- Born: 12 February 1873
- Died: 27 April 1937 (aged 64)

= Theodoor Hendrik van de Velde =

Theodoor Hendrik van de Velde (12 February 1873, Leeuwarden - 27 April 1937 near Locarno in a plane crash) was a Dutch physician and gynæcologist who served as director at the Gynæcological Institute in Haarlem.

==Biography==
His 1926 book Het volkomen huwelijk (The Perfect Marriage) made him an instant international celebrity. The book advocated knowledge and sensuality in erotic life. In Germany, Die vollkommene Ehe reached its 42nd printing in 1932, in spite of the fact that it was placed on the list of forbidden books, Index Librorum Prohibitorum, by the Roman Catholic Church.

German-American sex therapist and Holocaust survivor Dr. Ruth Westheimer, known popularly as Dr. Ruth, has said that it was the first book on the subject of sex that she ever had an opportunity to read a few pages of, when she was a ten-year-old child in Frankfurt, Germany.

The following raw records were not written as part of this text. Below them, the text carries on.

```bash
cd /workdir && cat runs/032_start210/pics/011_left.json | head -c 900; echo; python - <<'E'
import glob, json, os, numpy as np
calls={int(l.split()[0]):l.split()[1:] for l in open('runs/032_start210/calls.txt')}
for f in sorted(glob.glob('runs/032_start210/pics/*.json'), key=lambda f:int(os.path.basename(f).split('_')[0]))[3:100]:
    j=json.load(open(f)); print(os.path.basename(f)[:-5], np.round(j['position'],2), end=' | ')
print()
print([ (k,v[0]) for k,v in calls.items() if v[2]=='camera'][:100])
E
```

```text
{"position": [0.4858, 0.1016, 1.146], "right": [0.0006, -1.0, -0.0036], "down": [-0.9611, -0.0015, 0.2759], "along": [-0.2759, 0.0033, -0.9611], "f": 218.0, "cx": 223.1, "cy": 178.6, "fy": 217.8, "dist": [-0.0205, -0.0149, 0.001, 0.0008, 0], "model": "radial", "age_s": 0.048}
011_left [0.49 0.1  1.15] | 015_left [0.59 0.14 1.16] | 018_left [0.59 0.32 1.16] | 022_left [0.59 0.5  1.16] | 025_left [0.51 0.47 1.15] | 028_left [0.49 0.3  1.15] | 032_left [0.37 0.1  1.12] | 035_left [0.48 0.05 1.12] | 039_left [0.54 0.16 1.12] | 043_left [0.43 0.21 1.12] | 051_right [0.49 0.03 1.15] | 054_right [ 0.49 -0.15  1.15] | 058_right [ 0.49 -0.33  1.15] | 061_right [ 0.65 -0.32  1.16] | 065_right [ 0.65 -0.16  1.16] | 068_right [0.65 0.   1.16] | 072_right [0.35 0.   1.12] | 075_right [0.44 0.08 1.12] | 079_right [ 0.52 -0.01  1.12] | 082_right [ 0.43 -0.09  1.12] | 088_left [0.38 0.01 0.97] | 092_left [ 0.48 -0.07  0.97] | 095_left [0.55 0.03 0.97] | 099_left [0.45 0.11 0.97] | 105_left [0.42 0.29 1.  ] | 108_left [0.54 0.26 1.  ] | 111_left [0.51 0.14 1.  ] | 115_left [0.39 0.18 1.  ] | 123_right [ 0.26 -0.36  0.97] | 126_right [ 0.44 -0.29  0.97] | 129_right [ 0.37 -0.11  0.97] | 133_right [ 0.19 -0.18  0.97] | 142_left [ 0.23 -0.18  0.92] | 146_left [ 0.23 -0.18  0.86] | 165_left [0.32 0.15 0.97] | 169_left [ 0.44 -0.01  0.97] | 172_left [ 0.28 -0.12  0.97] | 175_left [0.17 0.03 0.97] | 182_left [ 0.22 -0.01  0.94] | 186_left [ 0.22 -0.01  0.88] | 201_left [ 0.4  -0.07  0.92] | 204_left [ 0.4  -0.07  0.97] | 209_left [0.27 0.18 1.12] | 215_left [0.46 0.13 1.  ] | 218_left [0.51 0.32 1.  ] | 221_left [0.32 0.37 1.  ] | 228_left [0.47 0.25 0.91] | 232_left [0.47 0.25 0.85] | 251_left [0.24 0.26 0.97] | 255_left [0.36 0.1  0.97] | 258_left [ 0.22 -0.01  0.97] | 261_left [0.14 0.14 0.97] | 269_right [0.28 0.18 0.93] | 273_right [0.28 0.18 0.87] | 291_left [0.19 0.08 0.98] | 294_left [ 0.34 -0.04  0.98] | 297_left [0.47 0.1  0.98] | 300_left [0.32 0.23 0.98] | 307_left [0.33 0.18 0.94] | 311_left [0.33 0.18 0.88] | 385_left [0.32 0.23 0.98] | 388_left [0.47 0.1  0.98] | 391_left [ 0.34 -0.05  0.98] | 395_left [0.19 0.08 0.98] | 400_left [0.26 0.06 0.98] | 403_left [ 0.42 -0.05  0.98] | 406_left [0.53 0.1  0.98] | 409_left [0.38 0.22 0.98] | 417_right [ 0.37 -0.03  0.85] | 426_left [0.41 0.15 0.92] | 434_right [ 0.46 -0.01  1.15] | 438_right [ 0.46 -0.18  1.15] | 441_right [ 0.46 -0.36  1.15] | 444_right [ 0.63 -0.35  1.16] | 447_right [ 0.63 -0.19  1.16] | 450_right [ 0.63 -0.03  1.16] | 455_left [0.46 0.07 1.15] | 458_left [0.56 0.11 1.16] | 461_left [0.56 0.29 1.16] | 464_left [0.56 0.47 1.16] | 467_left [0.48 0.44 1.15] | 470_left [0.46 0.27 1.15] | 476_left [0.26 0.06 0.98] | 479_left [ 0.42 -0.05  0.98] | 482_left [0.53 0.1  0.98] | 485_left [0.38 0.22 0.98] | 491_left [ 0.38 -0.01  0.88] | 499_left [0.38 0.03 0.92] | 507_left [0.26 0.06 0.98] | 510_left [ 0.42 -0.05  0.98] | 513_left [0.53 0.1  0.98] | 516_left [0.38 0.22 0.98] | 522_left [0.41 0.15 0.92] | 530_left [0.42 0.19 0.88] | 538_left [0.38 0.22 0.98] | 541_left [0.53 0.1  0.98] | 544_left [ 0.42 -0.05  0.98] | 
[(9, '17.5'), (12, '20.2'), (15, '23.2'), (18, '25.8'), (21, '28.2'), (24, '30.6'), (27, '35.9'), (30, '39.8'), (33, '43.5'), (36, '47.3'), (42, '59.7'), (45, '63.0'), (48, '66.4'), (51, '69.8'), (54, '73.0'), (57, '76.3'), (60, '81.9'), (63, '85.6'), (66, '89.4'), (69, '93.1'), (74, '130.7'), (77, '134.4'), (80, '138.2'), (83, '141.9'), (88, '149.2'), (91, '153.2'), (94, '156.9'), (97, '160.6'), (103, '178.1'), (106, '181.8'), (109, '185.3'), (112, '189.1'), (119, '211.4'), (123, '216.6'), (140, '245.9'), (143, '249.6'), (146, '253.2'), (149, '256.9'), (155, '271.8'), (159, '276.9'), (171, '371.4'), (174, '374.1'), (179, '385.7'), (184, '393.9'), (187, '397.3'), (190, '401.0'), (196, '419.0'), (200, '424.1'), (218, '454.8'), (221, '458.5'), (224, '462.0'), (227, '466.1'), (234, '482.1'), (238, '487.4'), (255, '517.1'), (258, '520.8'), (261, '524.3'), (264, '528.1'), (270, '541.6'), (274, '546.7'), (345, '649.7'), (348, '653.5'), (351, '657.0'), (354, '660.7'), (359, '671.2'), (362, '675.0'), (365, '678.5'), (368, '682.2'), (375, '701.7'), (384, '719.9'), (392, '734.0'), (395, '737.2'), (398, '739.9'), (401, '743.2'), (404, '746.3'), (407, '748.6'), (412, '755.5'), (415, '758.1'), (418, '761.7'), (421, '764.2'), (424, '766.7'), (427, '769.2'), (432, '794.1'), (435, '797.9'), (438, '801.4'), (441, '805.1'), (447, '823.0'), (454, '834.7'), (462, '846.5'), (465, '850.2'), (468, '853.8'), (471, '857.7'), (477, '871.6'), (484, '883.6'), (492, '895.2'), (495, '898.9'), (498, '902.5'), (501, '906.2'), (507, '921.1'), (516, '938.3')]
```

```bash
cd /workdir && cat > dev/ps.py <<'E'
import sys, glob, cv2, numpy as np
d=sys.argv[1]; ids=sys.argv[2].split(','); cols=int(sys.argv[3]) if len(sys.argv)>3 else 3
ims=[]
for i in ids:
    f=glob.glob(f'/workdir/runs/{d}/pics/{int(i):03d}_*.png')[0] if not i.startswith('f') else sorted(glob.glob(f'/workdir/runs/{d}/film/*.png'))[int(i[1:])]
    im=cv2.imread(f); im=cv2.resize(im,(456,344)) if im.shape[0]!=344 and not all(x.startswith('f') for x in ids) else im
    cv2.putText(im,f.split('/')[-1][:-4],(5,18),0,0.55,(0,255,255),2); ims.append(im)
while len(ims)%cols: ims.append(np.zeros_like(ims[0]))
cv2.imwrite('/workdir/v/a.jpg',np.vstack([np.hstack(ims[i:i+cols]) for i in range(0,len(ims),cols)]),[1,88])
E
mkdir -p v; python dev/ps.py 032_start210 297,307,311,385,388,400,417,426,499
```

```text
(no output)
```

In Protestant and social democratic Sweden, Det fulländade äktenskapet was widely known although regarded as pornographic and unsuitable for young readers long into the 1960s. The English translation, Ideal Marriage: Its Physiology and Technique, was the best-known work on its subject for several decades, and was reprinted 46 times in the original edition, selling well over a half million copies.

He is credited with showing in 1905 that women only ovulate once per menstrual cycle. This contributed to the improvement of calendar-based methods of birth control, and later to the creation of other fertility awareness systems.

Wilhelm Reich mentions Van de Velde in his 1945 essay Listen, Little Man! (German: Rede an den kleinen Mann): You say: 'Sexuality is a petit-bourgeois invention, it's the economic factors that count'. And you read Van de Velde's book on love technique. (1948 English translation by Theodore Peter Wolfe, Penguin books edition 1975, page 38).